Here, however, we have something that really piques my interest. It's an actual historical possibility: Chamberlain of England and Daladier of France refuse to hand over Czechoslovakia instead of buying themselves a little longer preparation time by waving bye-bye to their ally as they did on our timeline. (The antique USENET convention for representing alternative history events is to do this: *WWII means the MODIFIED version of the war, where WWII is understood to be the one departed from by the modified version; henceforward, if you see the asterisk, that's what it means.) So *WWII starts in 1938, not September 1939. Poland isn't the first country attacked, and in fact ends up allied to Germany in opposition to its very long-term enemy Russia. The *Spanish Civil War (remember now!) is run by a General Sanjurjo, instead of Franco; the man died for his vanity in OUR reality (called OTL in USENET terms, so again: "OTL" = Our Time Line, the world we learned about in history books). This means for some very cogent reasons that the *Spanish Civil War isn't over when *WWII begins, and there are some significant results from that. The *Japanese, busy raping China into submission as in OTL, realize that one of their longterm ambitions is in easy reach: The conquest of Siberia, with its **astonishing** riches, to add to Manchuria. It's all very plausible, and it's all very tidily constructed.

What Turtledove usually does, he does here: He tells his story through the lens of many different viewpoints on all sides of every conflict. He makes sure the reader sees through American, Russian, Czech, French, Spanish, Japanese, Jewish eyes what the causes and results of *WWII are. All that tidy construction feels quite fragmented, and seems to be an excuse for chaos. In fact, this book could simply not have been written had Turtledove not had a tight and complete grasp of the facts he's departing from, in order to create the modified world. His success is close to complete.

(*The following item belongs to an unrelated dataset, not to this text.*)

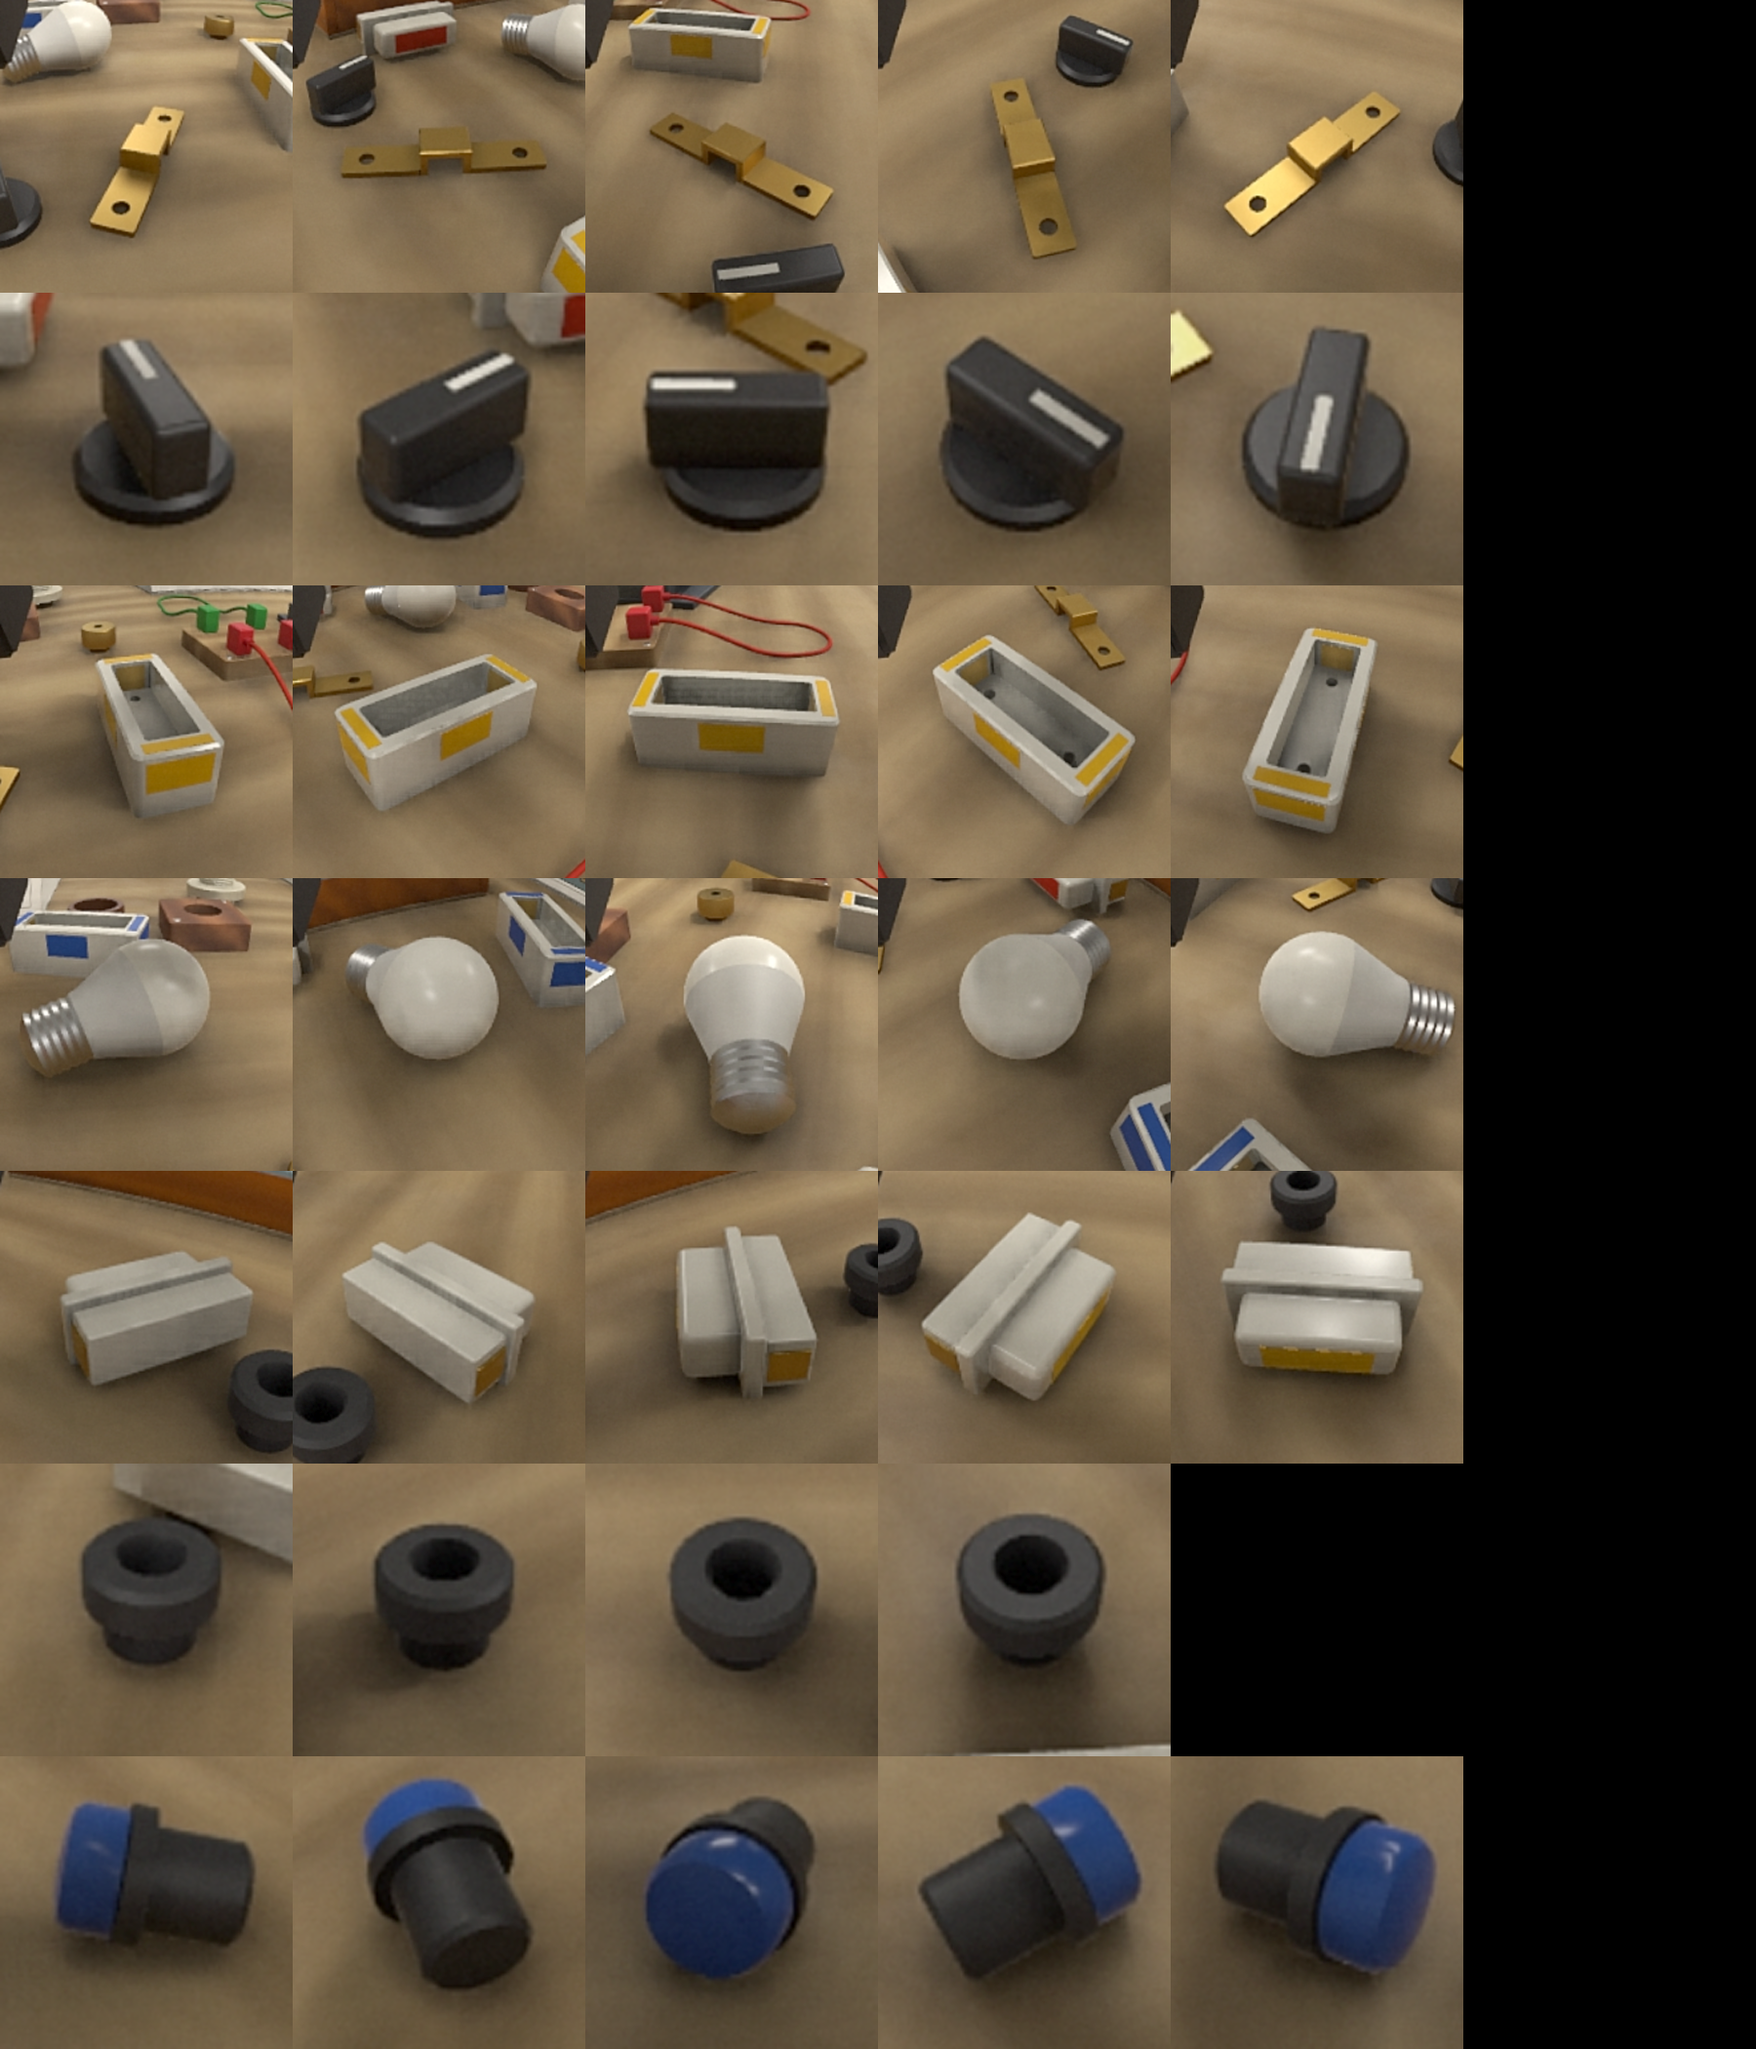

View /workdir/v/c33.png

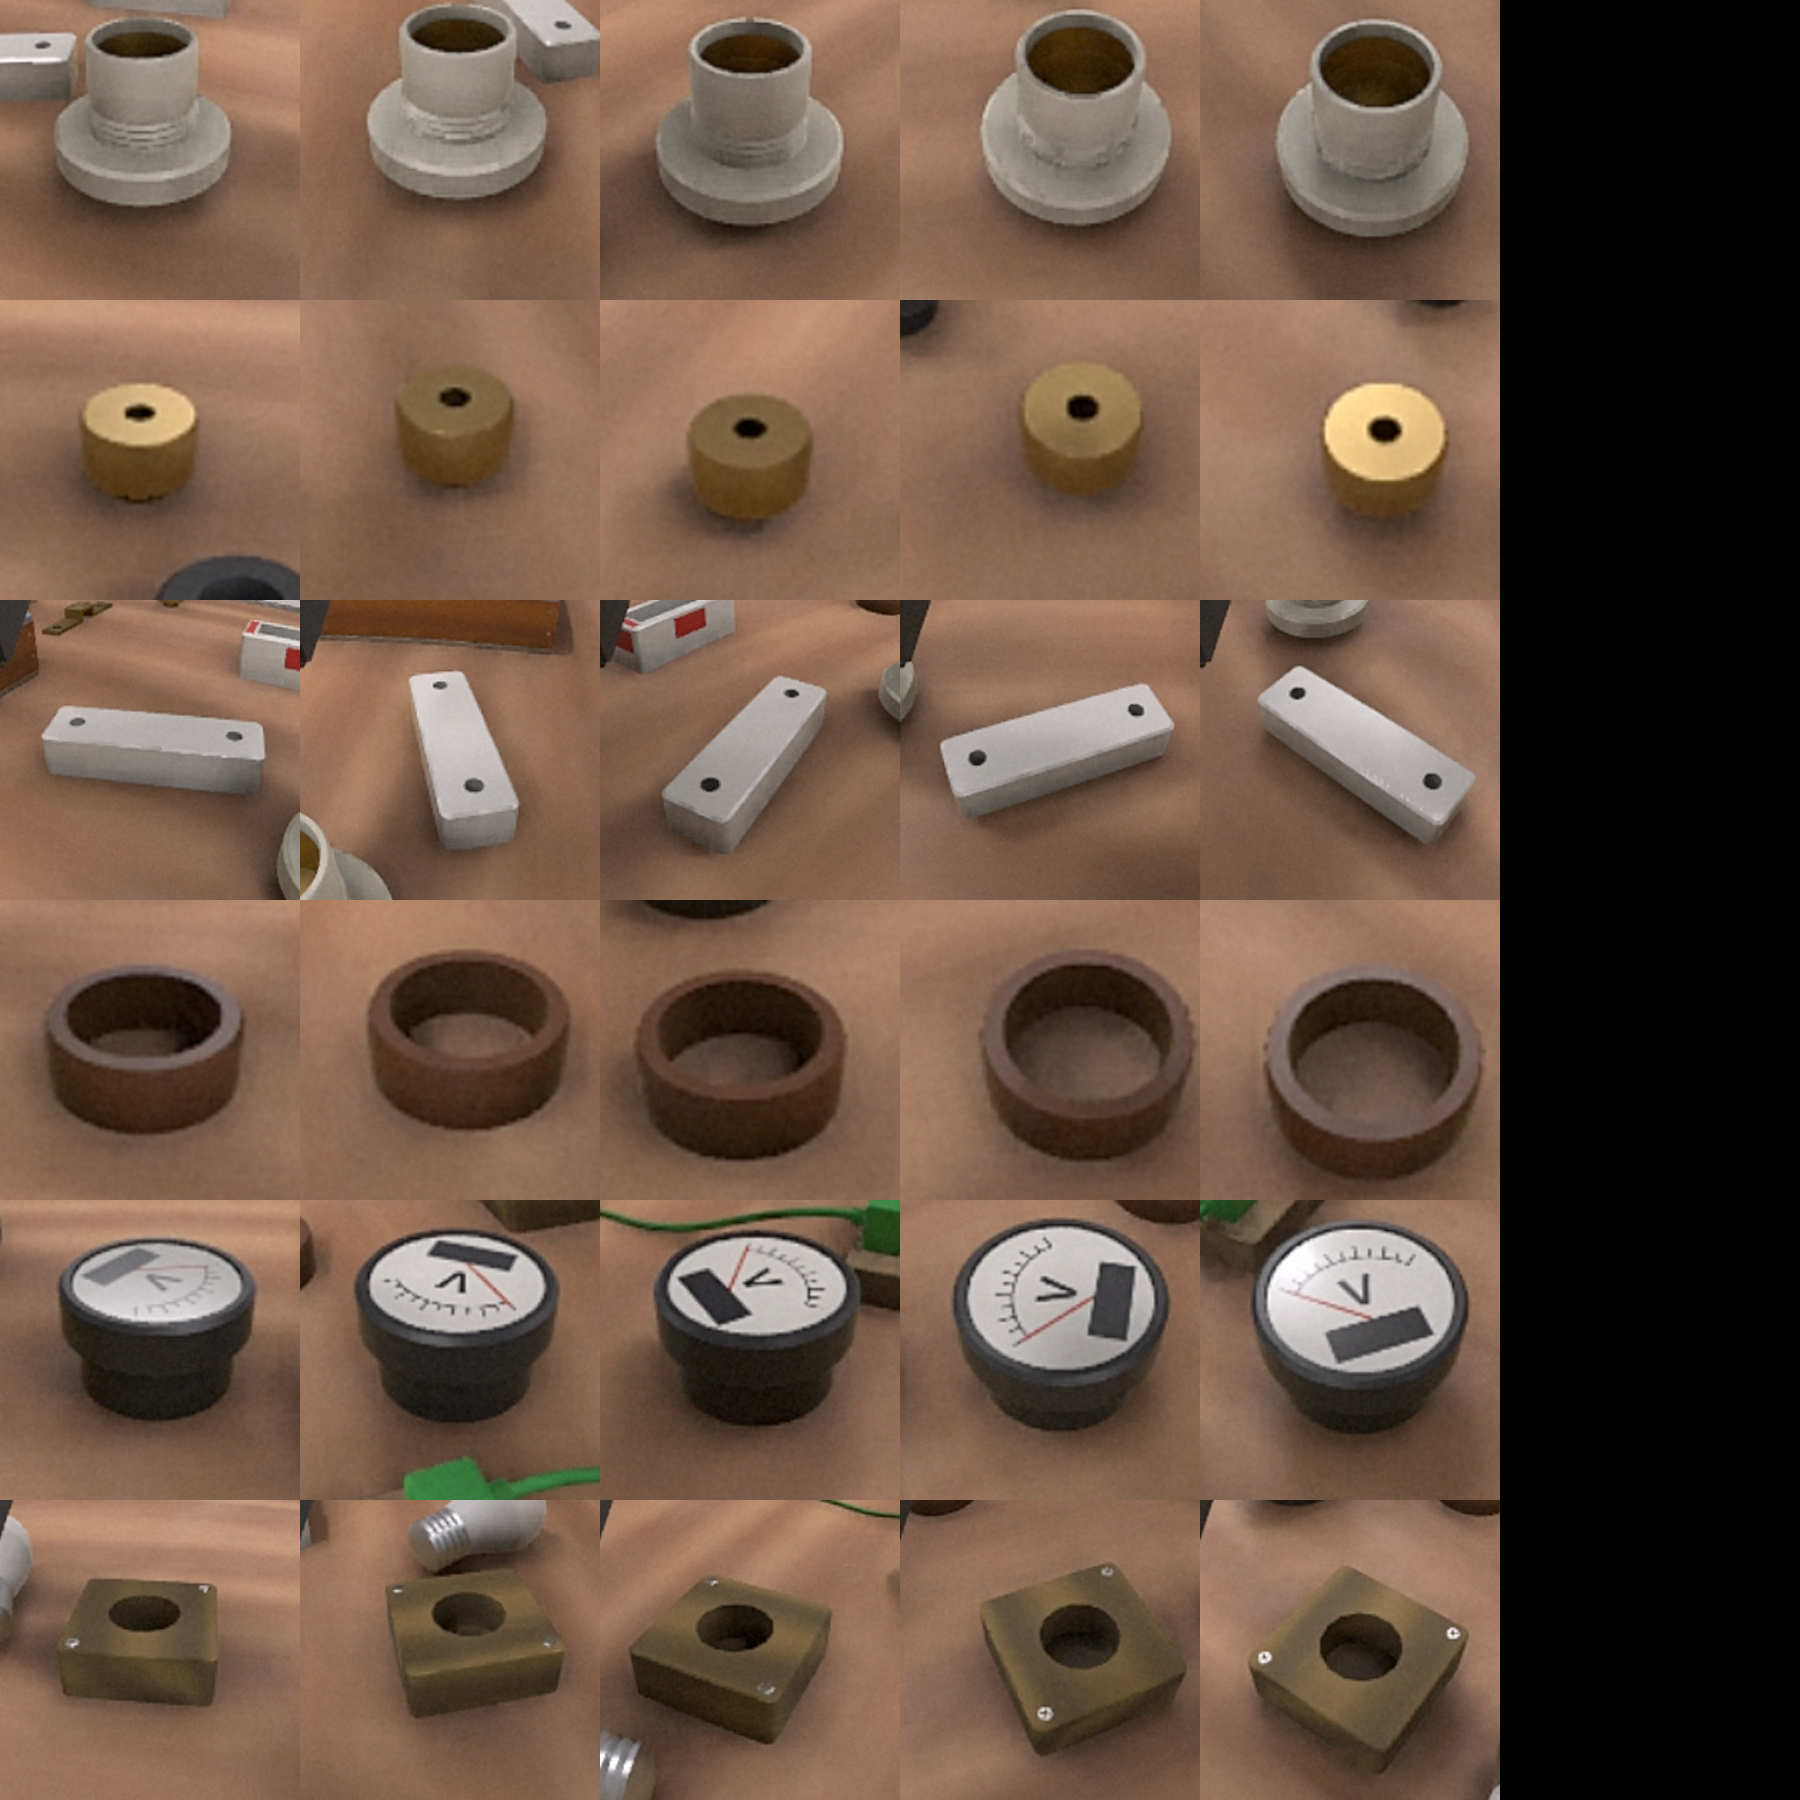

Oh, but the price one pays for following so many, many characters. Nothing ever gets more than set up; the payoff is pages and pages away, several stories of great interest intervening, and sometimes the action sounds quite repetitive because after 40pp the author or his editor thought it'd be a good idea to give a little review of where we left, for examply, Luc Harcourt and Sergeant Demange. Wearing. Action-slowing. Not usually necessary, IM(never-very)HO. But nonetheless, the suspense manages to build, because unlike the OTL history of WWII, the *WWII has events in it we never even heard of! I like that. I like that I can trust Dr. Turtledove to build those events from sound conjectures. And most of the time, I overlook the little inconsistencies (a character bound for Romania suddenly turns up in Berlin, no explanation offered). I like alternative history because I like OTL history, and I like seeing what a storyteller can do with the astoundingly rich vein of material there is in any historical account.

But will this book make converts among those who have not drunk the historical Kool-Aid? No, on balance, I suspect not. I'd never suggest that someone start reading alternative history here. But for those of us already In The Cult, it's a damn good outing and the beginning of a series that promises some very rich rewards.